Example Vendors Include

Apache Spark

SAS

Tibco

 

7.      Data Mesh/Fabric Platform

Data mesh/fabric is an architecture and set of data services that provide consistent capabilities across a choice of endpoints spanning on-premises and multiple cloud environmentsThe Data Mesh/Fabric simplifies and integrates data management across cloud and on-premises to accelerate digital transformation. It allows for creating dynamic data views quickly in real-time to manage to the moment.

Example Vendors Include

Informatica

SingleStore

Tibco

 

 

8.      Digital Twin Platform

Digital twin software provides a virtual representation or simulation of a physical asset and is used to monitor the asset's performance in real-time.

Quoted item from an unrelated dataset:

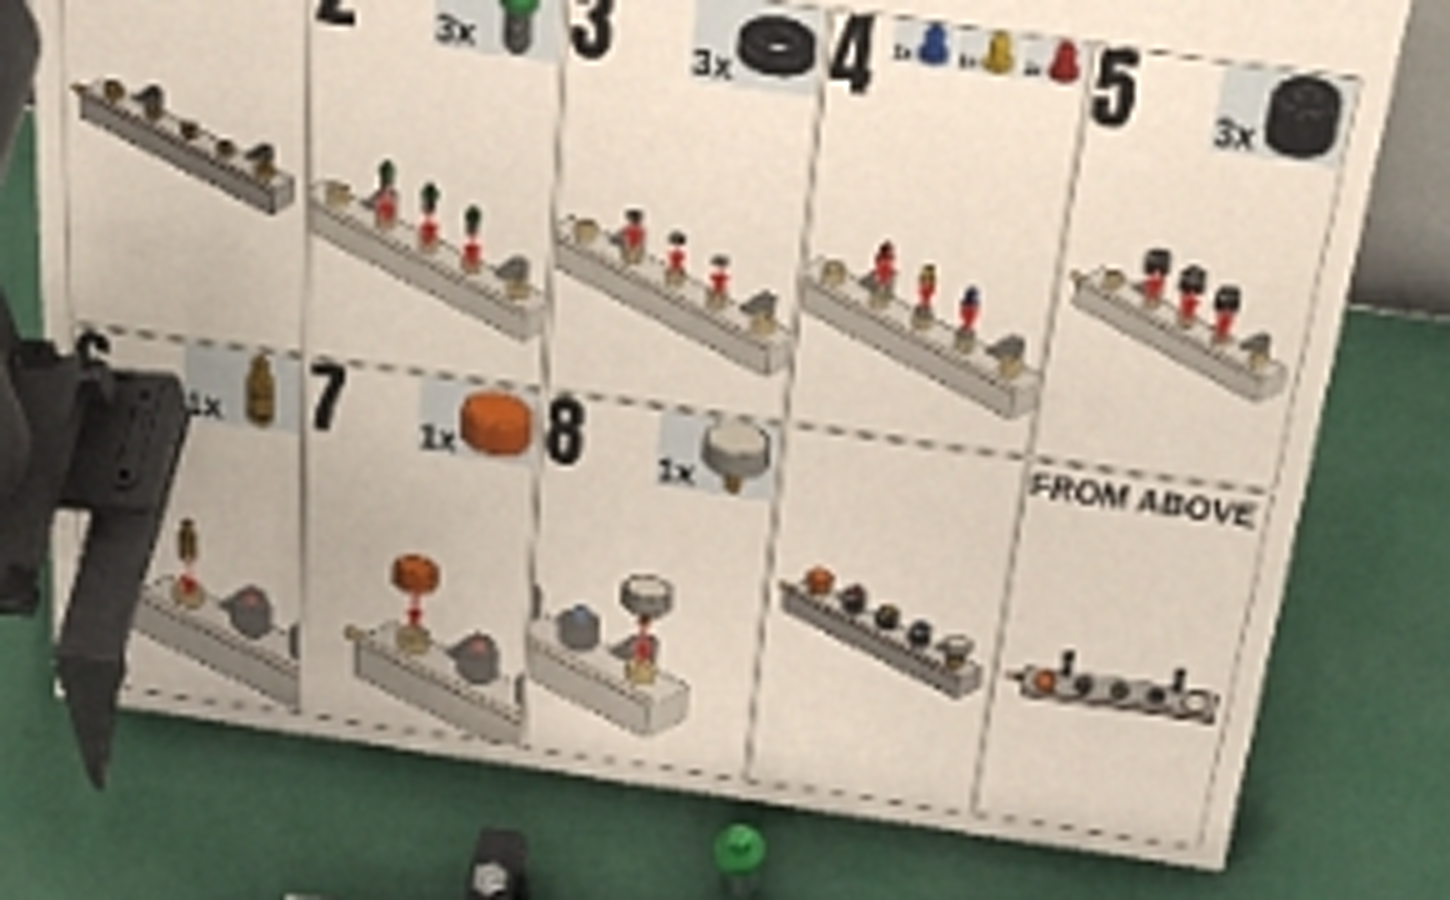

These tools are used to simulate performance, predict potential maintenance needs, and ultimately optimize the asset for peak performance.

Example Vendors Include

Bosch

IBM

Microsoft

Siemens

9.      Cybersecurity Platform

Cybersecurity platforms should be able to prevent, detect, and respond to threats across an enterprise IT infrastructure (i.e., endpoints, networks, servers, or cloud-based workloads). In simple terms, a Data Security Platform (DSP) is a type of data security solution that aims to combine a suite of traditionally siloed security tools. Most Data Security Platforms will combine functionality designed to locate and protect data on-premises and in the cloud.

Example Vendors Include

CrowdStrike

HP/Microfocus

IBM

 

10   Emerging Hybrid Platforms

Emerging Hybrid Platforms combine various siloed technologies into a more usable combination of functionalities. We are still in the emergent stage of the specialized and generalized digital business platforms.

Example Vendors Include

ABBYY                 Process and Content Intelligence

Parallel                   Collaboration and Process Improvement

VoiceBase              Analytics, Sentiment, and Voice Data

Wizly                     Corporate Performance and Data Science                      

 

Net; Net

Specialty DBPs started sprouting up around specific outcomes that organizations wanted early in their digital journeys. Vendors that chased these outcomes became popular, and some are even growing to all-inclusive DBPs while delivering impressive and focused benefits along the way. I expect this convergence for convenience to accelerate and continue before a consolidation that will likely be economically and advantage driven. Over time some of these specialty vendors will grow to compete with the all-inclusive DBPs and possibly collaborate with the all-inclusive DBPs.